Now, having said that, let me add that most of the time, you will want your writing to be active, not passive.
The little dog darted into the yard and caught the ball.
The ball was caught by a little dog who darted into the yard.
In this case, the first sentence — while no masterpiece — is certainly livelier and easier to read than the second.
Use the passive voice when you need to. Be sure you really need to. And use it sparingly.
May 26, 2016
I could write a whole book about first person point of view, but I won’t. It’s a very common writing technique (hereafter abbreviated to POV). Some people hate to read it or write it. I love first person, though, and I’m going to write just a bit about it now.
First person POV in a nutshell is the one where the narration is “I” did this, “we did that.” It’s easy to spot. (Third person can be either close or distant, or omniscient. Those distinctions make knowing which sort of third person you’re reading more difficult than with first person. Also a few books and short stories have been written in second person: you did this or that.)
The strength of first person is that the reader is firmly in the heart and mind of one character. The weakness of first person is that the reader is firmly in the heart and mind of one character. That identification with one character is both the main strength and weakness of first person POV.
At first glance, first person seems to be easy to write. It isn’t. The character through whom the reader will experience the story must be worth spending time with. That voice must be distinctive and interesting. Otherwise, the reader will check out.
When writing first person POV, you can show only what that character sees, hears, feels, knows. Therefore, a set of sentences like these will jar the reader. I followed Joey down the hall. His eyes were focused on the closed door, and he bit his lip nervously. If your narrator is following Joey, he has no idea what Joey is looking at or if he’s biting his lip. All your narrator can see is the back of Joey’s head. You’d think this sort of thing would be obvious, but I read these things all the time. As a writer, you must constantly think, “Can I really see this? Can I know this?” If the answer is no, you must rework the sentence until you can answer yes.
Or this. Bob sat at the bar, nursing a beer. I sat two stools down, pretending to drink a Bloody Mary. Bob sighed, worried about his job. Okay, granted that’s some less-than-stellar narration. The point is, the narrator couldn’t know what Bob was thinking, not unless he said something to her. I read these sentences even more often than the first example.
The strength of first person POV remains the ability to see things from one person’s perspective.
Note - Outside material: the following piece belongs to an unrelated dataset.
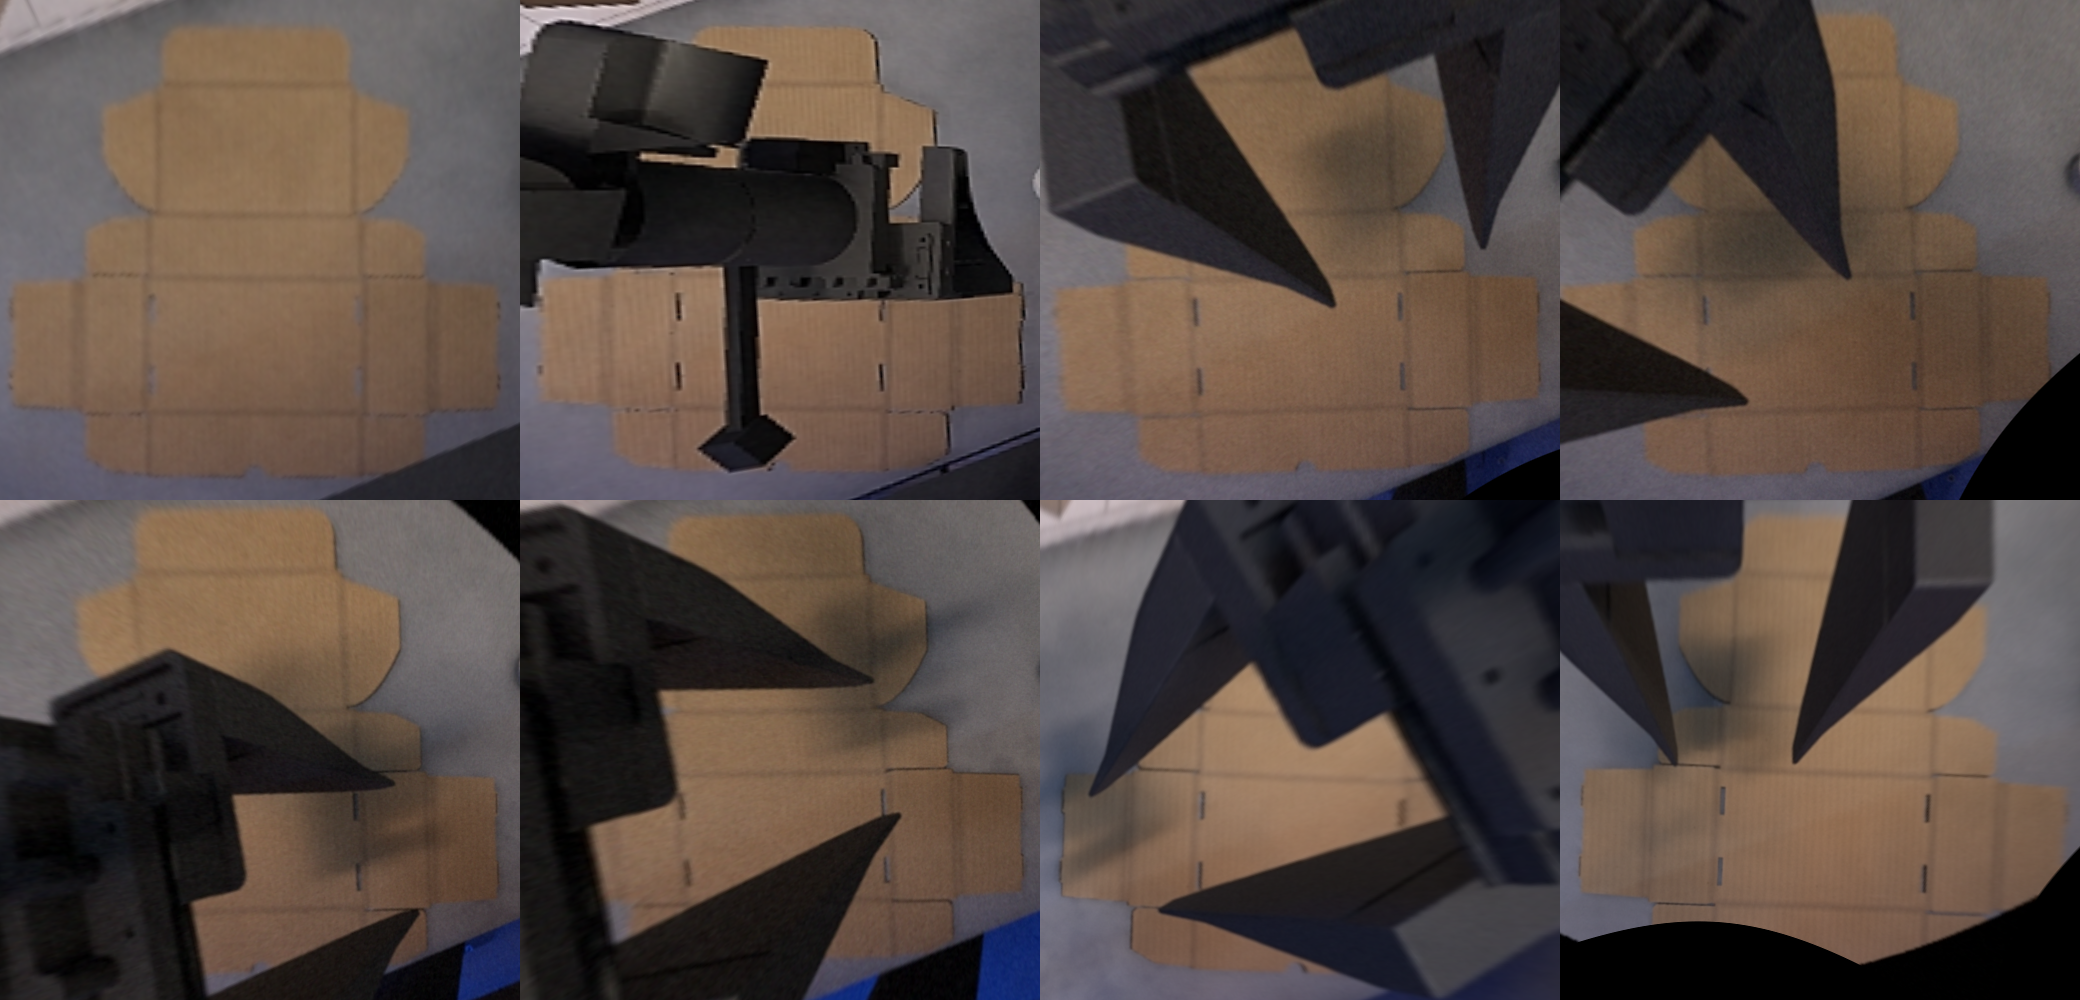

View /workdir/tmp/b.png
To be inside that one person’s mind, heart, soul. The writer cannot scrimp on the emotional content. Just showing us what’s happening without letting us see what the POV character is thinking and feeling will leave us cold. If the writer does show us the POV character’s reactions and emotions, we will feel them, too. We will live the story right along with the POV character.
In the hands of a skillful writer, no other POV allows us such access to the depths of a single character’s mind.